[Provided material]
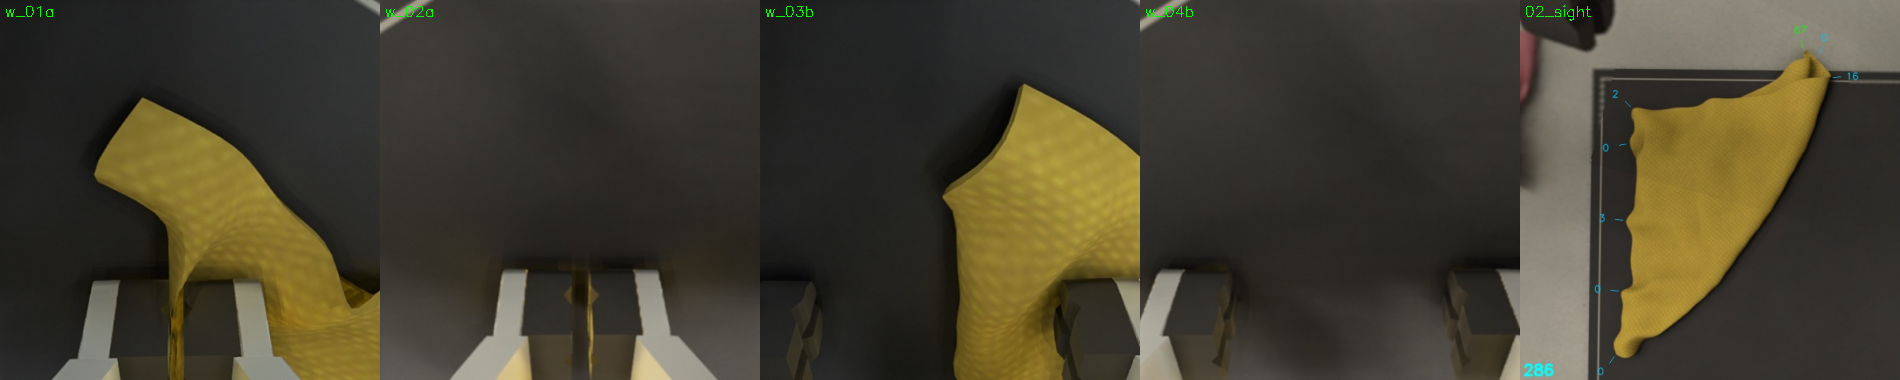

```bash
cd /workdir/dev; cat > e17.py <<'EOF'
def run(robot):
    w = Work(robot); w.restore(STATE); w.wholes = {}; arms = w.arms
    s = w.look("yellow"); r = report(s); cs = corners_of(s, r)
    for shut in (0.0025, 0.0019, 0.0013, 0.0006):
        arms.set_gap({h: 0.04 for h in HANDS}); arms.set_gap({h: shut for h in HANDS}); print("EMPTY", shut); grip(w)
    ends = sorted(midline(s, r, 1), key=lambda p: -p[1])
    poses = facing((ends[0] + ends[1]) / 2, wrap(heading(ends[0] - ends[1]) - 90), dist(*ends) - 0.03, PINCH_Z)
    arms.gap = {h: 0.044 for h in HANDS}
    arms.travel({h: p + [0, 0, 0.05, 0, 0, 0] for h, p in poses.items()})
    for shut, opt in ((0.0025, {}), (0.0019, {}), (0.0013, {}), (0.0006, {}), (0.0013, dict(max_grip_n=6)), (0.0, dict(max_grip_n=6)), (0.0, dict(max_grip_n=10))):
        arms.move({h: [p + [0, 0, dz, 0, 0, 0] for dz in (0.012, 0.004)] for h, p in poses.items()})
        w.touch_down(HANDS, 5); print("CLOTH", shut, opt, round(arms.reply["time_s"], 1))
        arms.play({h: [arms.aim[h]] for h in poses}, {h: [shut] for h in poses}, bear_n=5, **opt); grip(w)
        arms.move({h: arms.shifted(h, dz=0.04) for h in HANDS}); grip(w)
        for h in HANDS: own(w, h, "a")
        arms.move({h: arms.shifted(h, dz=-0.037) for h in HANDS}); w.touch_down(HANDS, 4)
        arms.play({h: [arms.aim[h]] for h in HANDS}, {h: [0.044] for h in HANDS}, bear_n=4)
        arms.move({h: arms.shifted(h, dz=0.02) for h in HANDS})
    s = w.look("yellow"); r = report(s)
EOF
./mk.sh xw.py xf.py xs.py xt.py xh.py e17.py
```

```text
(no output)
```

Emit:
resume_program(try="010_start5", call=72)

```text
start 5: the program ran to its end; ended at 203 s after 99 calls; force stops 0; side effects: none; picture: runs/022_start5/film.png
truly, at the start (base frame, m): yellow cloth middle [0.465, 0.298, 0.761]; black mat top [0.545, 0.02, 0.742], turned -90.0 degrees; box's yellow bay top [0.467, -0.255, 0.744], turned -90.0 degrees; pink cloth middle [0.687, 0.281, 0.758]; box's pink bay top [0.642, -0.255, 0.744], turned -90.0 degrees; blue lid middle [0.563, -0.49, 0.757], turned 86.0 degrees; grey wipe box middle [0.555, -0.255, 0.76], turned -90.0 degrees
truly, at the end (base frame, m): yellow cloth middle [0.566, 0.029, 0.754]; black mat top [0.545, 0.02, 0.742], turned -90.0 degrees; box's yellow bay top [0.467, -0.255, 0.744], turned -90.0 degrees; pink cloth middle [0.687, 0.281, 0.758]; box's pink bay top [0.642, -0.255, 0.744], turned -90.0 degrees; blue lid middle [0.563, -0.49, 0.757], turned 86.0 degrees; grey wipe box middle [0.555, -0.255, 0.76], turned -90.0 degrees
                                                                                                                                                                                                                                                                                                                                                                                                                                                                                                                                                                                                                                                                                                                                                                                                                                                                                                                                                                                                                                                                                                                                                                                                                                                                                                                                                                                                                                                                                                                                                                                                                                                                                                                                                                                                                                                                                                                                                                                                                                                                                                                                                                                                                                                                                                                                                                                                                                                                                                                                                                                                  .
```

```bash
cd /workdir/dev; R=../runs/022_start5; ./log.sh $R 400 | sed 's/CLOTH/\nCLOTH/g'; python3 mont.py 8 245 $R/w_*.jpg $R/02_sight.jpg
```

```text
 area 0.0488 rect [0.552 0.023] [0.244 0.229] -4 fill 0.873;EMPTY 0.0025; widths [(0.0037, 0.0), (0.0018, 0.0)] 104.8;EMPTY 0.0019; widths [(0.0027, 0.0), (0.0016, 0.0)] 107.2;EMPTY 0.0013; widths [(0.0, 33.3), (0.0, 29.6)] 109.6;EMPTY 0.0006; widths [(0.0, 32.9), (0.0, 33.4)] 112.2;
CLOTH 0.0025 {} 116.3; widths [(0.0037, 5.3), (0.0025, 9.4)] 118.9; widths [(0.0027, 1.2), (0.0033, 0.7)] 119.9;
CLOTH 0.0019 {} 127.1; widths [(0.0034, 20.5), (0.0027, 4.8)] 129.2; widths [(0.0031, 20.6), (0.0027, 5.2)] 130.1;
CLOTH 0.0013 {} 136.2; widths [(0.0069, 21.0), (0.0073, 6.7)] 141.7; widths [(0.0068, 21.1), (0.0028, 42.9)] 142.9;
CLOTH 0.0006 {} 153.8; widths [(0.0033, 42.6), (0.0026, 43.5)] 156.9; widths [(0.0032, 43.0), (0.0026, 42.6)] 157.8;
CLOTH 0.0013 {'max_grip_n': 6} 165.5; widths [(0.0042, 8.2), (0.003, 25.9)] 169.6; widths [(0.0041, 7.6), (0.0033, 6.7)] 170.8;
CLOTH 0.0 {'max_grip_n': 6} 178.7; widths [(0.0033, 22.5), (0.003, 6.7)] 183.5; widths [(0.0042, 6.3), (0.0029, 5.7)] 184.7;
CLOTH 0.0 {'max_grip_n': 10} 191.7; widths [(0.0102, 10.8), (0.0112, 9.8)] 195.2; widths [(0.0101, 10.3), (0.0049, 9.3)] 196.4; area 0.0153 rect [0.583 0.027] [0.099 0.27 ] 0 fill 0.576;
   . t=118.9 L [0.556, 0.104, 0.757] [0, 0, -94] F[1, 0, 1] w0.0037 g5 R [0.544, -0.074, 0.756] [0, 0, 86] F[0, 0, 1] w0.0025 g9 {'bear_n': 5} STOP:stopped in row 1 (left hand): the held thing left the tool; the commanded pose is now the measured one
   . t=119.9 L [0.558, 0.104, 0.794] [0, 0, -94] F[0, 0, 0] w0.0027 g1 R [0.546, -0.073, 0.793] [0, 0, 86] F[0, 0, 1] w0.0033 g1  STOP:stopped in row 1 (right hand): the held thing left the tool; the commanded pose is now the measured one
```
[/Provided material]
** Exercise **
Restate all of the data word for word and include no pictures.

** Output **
```bash
cd /workdir/dev; cat > e17.py <<'EOF'
def run(robot):
    w = Work(robot); w.restore(STATE); w.wholes = {}; arms = w.arms
    s = w.look("yellow"); r = report(s); cs = corners_of(s, r)
    for shut in (0.0025, 0.0019, 0.0013, 0.0006):
        arms.set_gap({h: 0.04 for h in HANDS}); arms.set_gap({h: shut for h in HANDS}); print("EMPTY", shut); grip(w)
    ends = sorted(midline(s, r, 1), key=lambda p: -p[1])
    poses = facing((ends[0] + ends[1]) / 2, wrap(heading(ends[0] - ends[1]) - 90), dist(*ends) - 0.03, PINCH_Z)
    arms.gap = {h: 0.044 for h in HANDS}
    arms.travel({h: p + [0, 0, 0.05, 0, 0, 0] for h, p in poses.items()})
    for shut, opt in ((0.0025, {}), (0.0019, {}), (0.0013, {}), (0.0006, {}), (0.0013, dict(max_grip_n=6)), (0.0, dict(max_grip_n=6)), (0.0, dict(max_grip_n=10))):
        arms.move({h: [p + [0, 0, dz, 0, 0, 0] for dz in (0.012, 0.004)] for h, p in poses.items()})
        w.touch_down(HANDS, 5); print("CLOTH", shut, opt, round(arms.reply["time_s"], 1))
        arms.play({h: [arms.aim[h]] for h in poses}, {h: [shut] for h in poses}, bear_n=5, **opt); grip(w)
        arms.move({h: arms.shifted(h, dz=0.04) for h in HANDS}); grip(w)
        for h in HANDS: own(w, h, "a")
        arms.move({h: arms.shifted(h, dz=-0.037) for h in HANDS}); w.touch_down(HANDS, 4)
        arms.play({h: [arms.aim[h]] for h in HANDS}, {h: [0.044] for h in HANDS}, bear_n=4)
        arms.move({h: arms.shifted(h, dz=0.02) for h in HANDS})
    s = w.look("yellow"); r = report(s)
EOF
./mk.sh xw.py xf.py xs.py xt.py xh.py e17.py
```

```text
(no output)
```

Emit:
resume_program(try="010_start5", call=72)

```text
start 5: the program ran to its end; ended at 203 s after 99 calls; force stops 0; side effects: none; picture: runs/022_start5/film.png
truly, at the start (base frame, m): yellow cloth middle [0.465, 0.298, 0.761]; black mat top [0.545, 0.02, 0.742], turned -90.0 degrees; box's yellow bay top [0.467, -0.255, 0.744], turned -90.0 degrees; pink cloth middle [0.687, 0.281, 0.758]; box's pink bay top [0.642, -0.255, 0.744], turned -90.0 degrees; blue lid middle [0.563, -0.49, 0.757], turned 86.0 degrees; grey wipe box middle [0.555, -0.255, 0.76], turned -90.0 degrees
truly, at the end (base frame, m): yellow cloth middle [0.566, 0.029, 0.754]; black mat top [0.545, 0.02, 0.742], turned -90.0 degrees; box's yellow bay top [0.467, -0.255, 0.744], turned -90.0 degrees; pink cloth middle [0.687, 0.281, 0.758]; box's pink bay top [0.642, -0.255, 0.744], turned -90.0 degrees; blue lid middle [0.563, -0.49, 0.757], turned 86.0 degrees; grey wipe box middle [0.555, -0.255, 0.76], turned -90.0 degrees
                                                                                                                                                                                                                                                                                                                                                                                                                                                                                                                                                                                                                                                                                                                                                                                                                                                                                                                                                                                                                                                                                                                                                                                                                                                                                                                                                                                                                                                                                                                                                                                                                                                                                                                                                                                                                                                                                                                                                                                                                                                                                                                                                                                                                                                                                                                                                                                                                                                                                                                                                                                                  .
```

```bash
cd /workdir/dev; R=../runs/022_start5; ./log.sh $R 400 | sed 's/CLOTH/\nCLOTH/g'; python3 mont.py 8 245 $R/w_*.jpg $R/02_sight.jpg
```

```text
 area 0.0488 rect [0.552 0.023] [0.244 0.229] -4 fill 0.873;EMPTY 0.0025; widths [(0.0037, 0.0), (0.0018, 0.0)] 104.8;EMPTY 0.0019; widths [(0.0027, 0.0), (0.0016, 0.0)] 107.2;EMPTY 0.0013; widths [(0.0, 33.3), (0.0, 29.6)] 109.6;EMPTY 0.0006; widths [(0.0, 32.9), (0.0, 33.4)] 112.2;
CLOTH 0.0025 {} 116.3; widths [(0.0037, 5.3), (0.0025, 9.4)] 118.9; widths [(0.0027, 1.2), (0.0033, 0.7)] 119.9;
CLOTH 0.0019 {} 127.1; widths [(0.0034, 20.5), (0.0027, 4.8)] 129.2; widths [(0.0031, 20.6), (0.0027, 5.2)] 130.1;
CLOTH 0.0013 {} 136.2; widths [(0.0069, 21.0), (0.0073, 6.7)] 141.7; widths [(0.0068, 21.1), (0.0028, 42.9)] 142.9;
CLOTH 0.0006 {} 153.8; widths [(0.0033, 42.6), (0.0026, 43.5)] 156.9; widths [(0.0032, 43.0), (0.0026, 42.6)] 157.8;
CLOTH 0.0013 {'max_grip_n': 6} 165.5; widths [(0.0042, 8.2), (0.003, 25.9)] 169.6; widths [(0.0041, 7.6), (0.0033, 6.7)] 170.8;
CLOTH 0.0 {'max_grip_n': 6} 178.7; widths [(0.0033, 22.5), (0.003, 6.7)] 183.5; widths [(0.0042, 6.3), (0.0029, 5.7)] 184.7;
CLOTH 0.0 {'max_grip_n': 10} 191.7; widths [(0.0102, 10.8), (0.0112, 9.8)] 195.2; widths [(0.0101, 10.3), (0.0049, 9.3)] 196.4; area 0.0153 rect [0.583 0.027] [0.099 0.27 ] 0 fill 0.576;
   . t=118.9 L [0.556, 0.104, 0.757] [0, 0, -94] F[1, 0, 1] w0.0037 g5 R [0.544, -0.074, 0.756] [0, 0, 86] F[0, 0, 1] w0.0025 g9 {'bear_n': 5} STOP:stopped in row 1 (left hand): the held thing left the tool; the commanded pose is now the measured one
   . t=119.9 L [0.558, 0.104, 0.794] [0, 0, -94] F[0, 0, 0] w0.0027 g1 R [0.546, -0.073, 0.793] [0, 0, 86] F[0, 0, 1] w0.0033 g1  STOP:stopped in row 1 (right hand): the held thing left the tool; the commanded pose is now the measured one
```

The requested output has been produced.